Allowing Non-Root Mounts via /etc/fstab

You can configure /etc/fstab to let normal users mount and unmount specific devices without sudo. Modify the mount options field to include one of the following:
OptionDescriptionDefault
userAllow any user to mount and unmount(no)
nouserDisallow non-root mountsyes
groupAllow users belonging to the owning group(no)
ownerAllow the device’s owning user(no)
Example: permitting all users to mount /dev/sdb1 on /mnt/userdrive:
/dev/sdb1  /mnt/userdrive  ext4  defaults,user  0 0
After editing /etc/fstab, you can test the entry without rebooting:
mount /mnt/userdrive
umount /mnt/userdrive

Managing Mounts with systemd

systemd can manage both static mounts and on-demand automounts via unit files in /etc/systemd/system/. Units must be named after the mount point by replacing slashes with hyphens and appending .mount or .automount.

Creating a Mount Unit

  1. Create the file /etc/systemd/system/mnt-external.mount:
    sudo vi /etc/systemd/system/mnt-external.mount
    
  2. Populate it:
    [Unit]
    Description=External data disk
    
    [Mount]
    What=/dev/disk/by-uuid/56C11DCC5D2E1334
    Where=/mnt/external
    Type=ntfs
    Options=defaults
    
    [Install]
    WantedBy=multi-user.target
    
FieldPurpose
DescriptionBrief description of the mount
WhatDevice path or UUID (/dev/disk/by-uuid/...)
WhereMount point directory (/mnt/external)
TypeFilesystem type (ntfs, ext4, etc.)
OptionsMount options (same as in /etc/fstab)
WantedByTarget to activate the mount on (multi-user.target)
The filename mnt-external.mount must exactly match the Where path /mnt/external (slashes → hyphens).
  1. Reload systemd and start the mount:
    sudo systemctl daemon-reload
    sudo systemctl start mnt-external.mount
    
  2. Check status:
    sudo systemctl status mnt-external.mount
    
    Sample output:
    ● mnt-external.mount — External data disk
         Loaded: loaded (/etc/systemd/system/mnt-external.mount; disabled; preset: enabled)
         Active: active (mounted) since Mon 2019-08-19 22:27:02 -03; 14s ago
          What: /dev/sdb1
          Where: /mnt/external
    
  3. To auto-mount at boot:
    sudo systemctl enable mnt-external.mount
    

Creating an Automount Unit

An automount unit triggers the mount only when the directory is accessed.

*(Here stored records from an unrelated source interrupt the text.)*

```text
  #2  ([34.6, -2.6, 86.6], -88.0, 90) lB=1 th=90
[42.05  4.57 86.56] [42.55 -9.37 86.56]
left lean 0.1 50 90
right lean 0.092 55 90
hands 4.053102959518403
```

You’ll need both the .mount and a corresponding .automount file.
  1. Create /etc/systemd/system/mnt-external.automount:
    sudo vi /etc/systemd/system/mnt-external.automount
    
  2. Add:
    [Unit]
    Description=Automount External Data Disk
    
    [Automount]
    Where=/mnt/external
    
    [Install]
    WantedBy=multi-user.target
    
  3. Reload, start, and enable:
    sudo systemctl daemon-reload
    sudo systemctl start mnt-external.automount
    sudo systemctl enable mnt-external.automount
    
Now, whenever you ls /mnt/external, systemd will mount the disk automatically.